One of the key mutations seen in the 'Alpha variant' of SARS-CoV-2 - the deletion of two amino acids, H69/V70 - enables the virus to overcome chinks in its armour as it evolves, say an international team of scientists.
SARS-CoV-2 is a coronavirus, so named because spike proteins on its surface give it the appearance of a crown ('corona'). The spike proteins bind to ACE2, a protein receptor found on the surface of cells in our body. Both the spike protein and ACE2 are then cleaved, allowing genetic material from the virus to enter the host cell. The virus manipulates the host cell's machinery to allow the virus to replicate and spread.
As SARS-CoV-2 divides and replicates, errors in its genetic makeup cause it to mutate. Some mutations make the virus more transmissible or more infectious, some help it evade the immune response, potentially making vaccines less effective, while others have little effect.
Towards the end of 2020, Cambridge scientists observed SARS-CoV-2 mutating in the case of an immunocompromised patient treated with convalescent plasma. In particular, they saw the emergence of a key mutation - the deletion of two amino acids, H69/V70, in the spike protein. This deletion was later found in B1.1.7, the variant that led to the UK being forced once again into strict lockdown in December (now referred to as the 'Alpha variant').
Now, in research published in the journal Cell Reports, researchers show that the deletion H69/V70 is present in more than 600,000 SARS-CoV-2 genome sequences worldwide, and has seen global expansion, particularly across much of Europe, Africa and Asia.
The research was led by scientists at the University of Cambridge, MRC-University of Glasgow Centre for Virus Research, The Pirbright Institute, MRC Laboratory of Molecular Biology, and Vir Biotechnology.
Professor Ravi Gupta from the Cambridge Institute of Therapeutic Immunology and Infectious Disease at the University of Cambridge, the study's senior author, said: "Although we first saw this mutation in an immunocompromised patient and then in the Kent - now 'Alpha' - variant, when we looked at samples from around the world, we saw that this mutation has occurred and spread multiple times independently."
Working under secure conditions, Professor Gupta and colleagues used a 'pseudotype virus' - a harmless virus that displays SARS-CoV-2 spike proteins with the H69/V70 deletion - to understand how the spike protein interacts with host cells and what makes this mutation so important.

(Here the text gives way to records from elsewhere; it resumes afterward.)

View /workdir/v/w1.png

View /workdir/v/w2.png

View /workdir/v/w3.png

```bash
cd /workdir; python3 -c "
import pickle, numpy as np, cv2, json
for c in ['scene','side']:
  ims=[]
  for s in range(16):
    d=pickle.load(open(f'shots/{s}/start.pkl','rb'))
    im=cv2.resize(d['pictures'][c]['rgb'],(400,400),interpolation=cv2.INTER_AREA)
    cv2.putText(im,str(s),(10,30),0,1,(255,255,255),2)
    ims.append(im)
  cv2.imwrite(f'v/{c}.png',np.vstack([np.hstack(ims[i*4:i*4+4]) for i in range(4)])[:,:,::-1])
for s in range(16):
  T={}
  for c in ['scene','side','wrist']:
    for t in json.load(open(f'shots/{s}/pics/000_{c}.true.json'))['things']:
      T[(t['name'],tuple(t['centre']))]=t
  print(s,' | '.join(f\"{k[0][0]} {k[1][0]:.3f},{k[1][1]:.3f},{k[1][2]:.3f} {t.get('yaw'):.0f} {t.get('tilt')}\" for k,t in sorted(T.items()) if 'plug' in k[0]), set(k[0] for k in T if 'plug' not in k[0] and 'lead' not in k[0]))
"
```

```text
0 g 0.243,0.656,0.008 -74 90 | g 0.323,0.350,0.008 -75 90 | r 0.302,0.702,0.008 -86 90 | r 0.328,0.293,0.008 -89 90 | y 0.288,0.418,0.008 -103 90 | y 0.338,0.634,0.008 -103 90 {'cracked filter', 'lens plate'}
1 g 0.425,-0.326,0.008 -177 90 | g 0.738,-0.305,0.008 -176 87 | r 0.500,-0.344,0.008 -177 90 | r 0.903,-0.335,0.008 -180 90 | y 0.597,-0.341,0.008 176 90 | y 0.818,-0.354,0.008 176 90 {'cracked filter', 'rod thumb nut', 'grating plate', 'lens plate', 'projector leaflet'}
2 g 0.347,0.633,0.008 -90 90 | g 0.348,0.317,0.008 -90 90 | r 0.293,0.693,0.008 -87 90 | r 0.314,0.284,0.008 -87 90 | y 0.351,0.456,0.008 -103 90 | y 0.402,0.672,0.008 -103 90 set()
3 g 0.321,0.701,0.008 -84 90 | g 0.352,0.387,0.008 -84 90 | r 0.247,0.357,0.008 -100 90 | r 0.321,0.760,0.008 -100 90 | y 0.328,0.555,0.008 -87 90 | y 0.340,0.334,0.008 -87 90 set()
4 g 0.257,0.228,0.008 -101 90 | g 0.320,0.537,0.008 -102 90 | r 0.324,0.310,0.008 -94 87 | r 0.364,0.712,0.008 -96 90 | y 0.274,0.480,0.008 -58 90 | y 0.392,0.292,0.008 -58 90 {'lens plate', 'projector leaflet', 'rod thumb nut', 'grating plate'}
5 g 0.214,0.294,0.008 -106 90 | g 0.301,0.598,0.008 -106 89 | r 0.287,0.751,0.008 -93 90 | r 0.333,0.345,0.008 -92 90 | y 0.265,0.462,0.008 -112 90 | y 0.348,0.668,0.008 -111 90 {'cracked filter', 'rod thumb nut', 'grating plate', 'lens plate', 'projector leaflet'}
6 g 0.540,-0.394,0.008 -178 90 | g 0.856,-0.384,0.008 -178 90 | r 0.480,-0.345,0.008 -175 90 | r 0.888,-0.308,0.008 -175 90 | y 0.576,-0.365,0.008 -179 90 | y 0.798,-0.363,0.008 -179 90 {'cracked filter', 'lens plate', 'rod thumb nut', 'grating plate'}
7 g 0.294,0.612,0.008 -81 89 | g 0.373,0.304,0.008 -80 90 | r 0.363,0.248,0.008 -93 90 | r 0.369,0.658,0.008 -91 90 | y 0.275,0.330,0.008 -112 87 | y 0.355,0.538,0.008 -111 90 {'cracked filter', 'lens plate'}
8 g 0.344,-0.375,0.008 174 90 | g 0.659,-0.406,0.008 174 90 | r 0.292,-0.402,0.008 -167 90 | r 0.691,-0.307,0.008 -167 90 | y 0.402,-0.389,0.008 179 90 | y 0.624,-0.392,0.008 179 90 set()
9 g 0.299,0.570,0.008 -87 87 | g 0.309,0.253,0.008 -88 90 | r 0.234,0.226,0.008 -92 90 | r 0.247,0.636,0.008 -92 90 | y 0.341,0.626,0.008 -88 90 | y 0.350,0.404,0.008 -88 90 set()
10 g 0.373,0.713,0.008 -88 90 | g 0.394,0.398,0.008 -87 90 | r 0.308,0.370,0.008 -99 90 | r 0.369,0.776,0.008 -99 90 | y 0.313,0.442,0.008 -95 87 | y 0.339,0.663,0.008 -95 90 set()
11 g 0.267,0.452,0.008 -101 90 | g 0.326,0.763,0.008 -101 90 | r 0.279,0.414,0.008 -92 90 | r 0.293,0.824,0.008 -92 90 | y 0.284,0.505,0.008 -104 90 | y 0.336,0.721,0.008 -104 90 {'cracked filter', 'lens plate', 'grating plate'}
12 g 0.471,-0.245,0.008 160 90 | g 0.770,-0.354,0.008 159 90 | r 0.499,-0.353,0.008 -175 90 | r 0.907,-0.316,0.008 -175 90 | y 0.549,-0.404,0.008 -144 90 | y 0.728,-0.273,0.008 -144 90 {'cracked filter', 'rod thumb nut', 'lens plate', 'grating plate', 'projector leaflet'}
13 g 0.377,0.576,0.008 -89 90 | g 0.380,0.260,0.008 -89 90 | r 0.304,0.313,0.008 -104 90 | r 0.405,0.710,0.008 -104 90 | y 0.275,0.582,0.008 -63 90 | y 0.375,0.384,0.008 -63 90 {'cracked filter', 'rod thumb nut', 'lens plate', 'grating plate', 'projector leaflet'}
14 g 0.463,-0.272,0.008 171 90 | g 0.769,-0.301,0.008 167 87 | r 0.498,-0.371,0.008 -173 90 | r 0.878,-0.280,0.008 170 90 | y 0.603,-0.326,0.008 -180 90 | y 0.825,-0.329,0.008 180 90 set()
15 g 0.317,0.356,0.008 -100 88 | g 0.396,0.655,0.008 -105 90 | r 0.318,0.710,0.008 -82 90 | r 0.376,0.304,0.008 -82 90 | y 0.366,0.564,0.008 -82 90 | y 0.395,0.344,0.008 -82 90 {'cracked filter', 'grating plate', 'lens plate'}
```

When they tested this virus against blood sera taken from fifteen individuals who had recovered from infection, they found that the deletion did not allow the virus to 'escape' neutralising antibodies made after being vaccinated or after previous infection. Instead, the team found that the deletion makes the virus twice as infective - that is, at breaking into the host's cells - as a virus that dominated global infections during the latter half of 2020. This was because virus particles carrying the deletion had a greater number of mature spike proteins on their surface. This allows the virus to then replicate efficiently even when it has other mutations that might otherwise hinder the virus.
"When viruses replicate, any mutations they acquire can act as a double-edged sword: a mutation that enables the virus to evade the immune system might, for example, affect how well it is able to replicate," said Professor Gupta.
"What we saw with the H69/V70 deletion was that in some cases, the deletion helped the virus compensate for the negative effects that came with other mutations which allowed the virus to escape the immune response. In other words, the deletion allowed these variants to have their cake and eat it - they were both better at escaping immunity and more infectious."
Dr Dalan Bailey from The Pirbright Institute, who co-led the research, added: "In evolutionary terms, when a virus develops a weakness, it can lead to its demise, but the H69/V70 deletion means that the virus is able to mutate further than it otherwise would. This is likely to explain why these deletions are now so widespread."
Bo Meng from the Department of Medicine at the University of Cambridge, first author on the paper, said: "Understanding the significance of key mutations is important because it enables us to predict how a new variant might behave in humans when it is first identified. This means we can implement public health and containment strategies early on."